![]() |
|
Click images to enlarge Immersed in technical research, Rudy’s
passion was not the War but the rewards and challenges of testing and
perfecting experimental aircraft.
“At the end of the War we were at an airfield close to the Danish border. One day, unexpectedly, a single railroad car arrived with fuel. We started to fuel and camouflage three 163s. It was a foggy morning. Suddenly, bombers were flying in from the West and there was an alarm. The three 163s took off to engage the bombers but one flew back, having broken off because of engine troubles. “After landing, the ground crew ran up the engine and found no problems. Now there was a question about the pilot’s account. Further complicating the situation was that the plane had been assembled and flown without any real checkout, but that was the reality of the War at that point. So I said, ‘Let’s fly it and see about the engine.’ By then, it was in the afternoon. Just after I lifted off, sure enough, the fire light came on. I couldn’t go straight out over the water, as it was a cold April and there was nobody to pick me up. I pushed the quick release to jettison the fuel. “Fuel vapors then appeared in the cockpit and I figured I had to bail out. When I got the canopy off, the airflow circulated from the back towards the front of the cockpit. As I made my approach to land, there was fire in the cockpit. I was sitting on the parachute and figured it had gotten pretty hot and was getting hotter and may not open.
“I missed the runway, probably by 20 degrees. Suddenly, I saw the roof of a house very close by, and the plane touched down, flew a bit, touched down again, settled down in a meadow and continued forward, plowing through a stone fence, leaving the wings behind. It came to rest near a ditch with a little creek. I had injured my collarbone but was able to get free of the plane and shortly fell unconscious. I came to for a moment and remember seeing cannon tracers exploding from the plane and bouncing off the hillside as the plane burned. “I didn’t miss the airfield by much, and people were quickly attracted to the explosion and billows of smoke. They all thought that was the end of me.
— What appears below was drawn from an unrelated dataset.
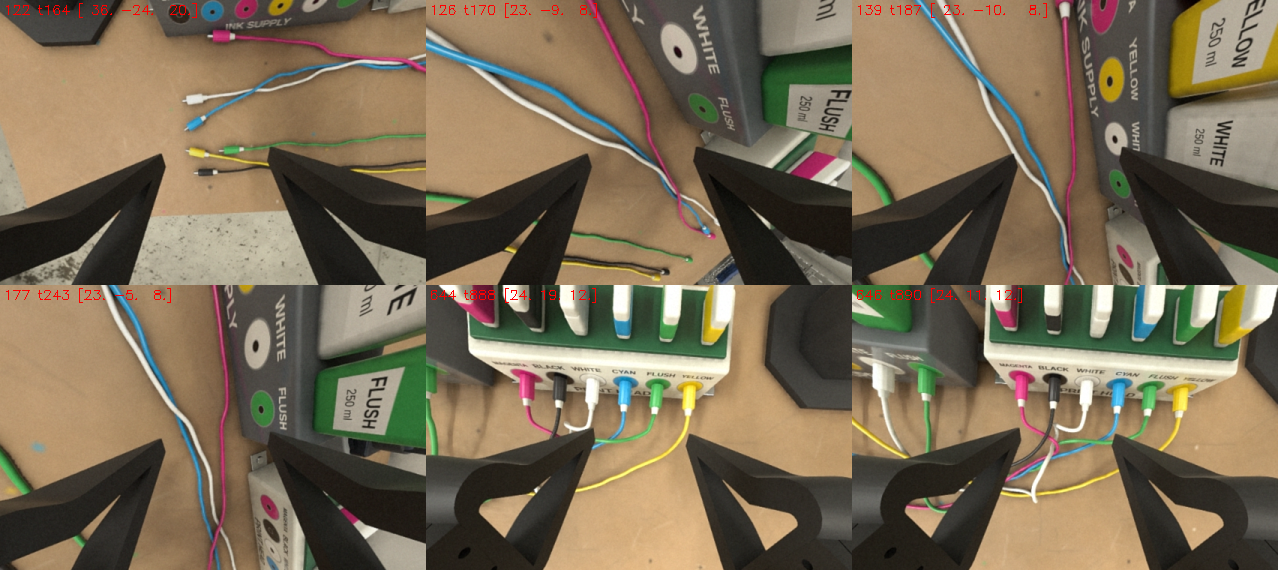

A farmer who lived nearby said, ‘There’s a guy down there, he told me to run away because it will explode.’ I was lying in that ditch close to the water and remained unconscious until they found me. They took me to the hospital. That was the last flight I made in the 163. “When the ground crew had told me that the pilot of that plane had come back and yet the engine ran normally, I knew it would forever be on that pilot’s mind. They would have blamed him for letting the other guys face the bombers on their own, you know. I heard from one of the pilots in that unit, 25 years later, after he had moved to Canada. He said it was his turn to fly that aircraft on the next shift, and he was so glad I had checked it out!”
After the War, Rudy and his wife, Hanna (she had been his nurse after his last 163 flight), moved to the U.S., where Rudy continued his long and successful career as a test pilot at the Aeronautical Research and Development Center at Wright-Patterson AFB and later with the the gas turbine division of Avco Lycoming. He served as an FAA pilot examiner for private commercial and flight-instructor certificates for over three decades. Rudy has always been one to pursue every avenue necessary to perfect the flying qualities of the aircraft he tested, often at great personal risk and always with great perseverence. “That Lippisch team was a wonderful team—one that wouldn’t just push in one direction. Superior handling was as important as performance. When we wanted to solve a problem, it was done regardless. That was our real success: that we produced an aircraft whose handling and performance had not been duplicated anywhere.” In 1984, Rudy was elected and certified by the Society of Exper-imental Test Pilots as an Honorary Fellow, and in 1994, was inducted into the United States Soaring Hall of Fame by the Soaring Society of America. One of the great aviators and test pilots of our century, Rudy, with a twinkle in his eye, a quick smile and a lifelong enthusiasm for flight that knows no boundaries, continues to help aspiring pilots earn their wings at the local soaring club in Connecticut.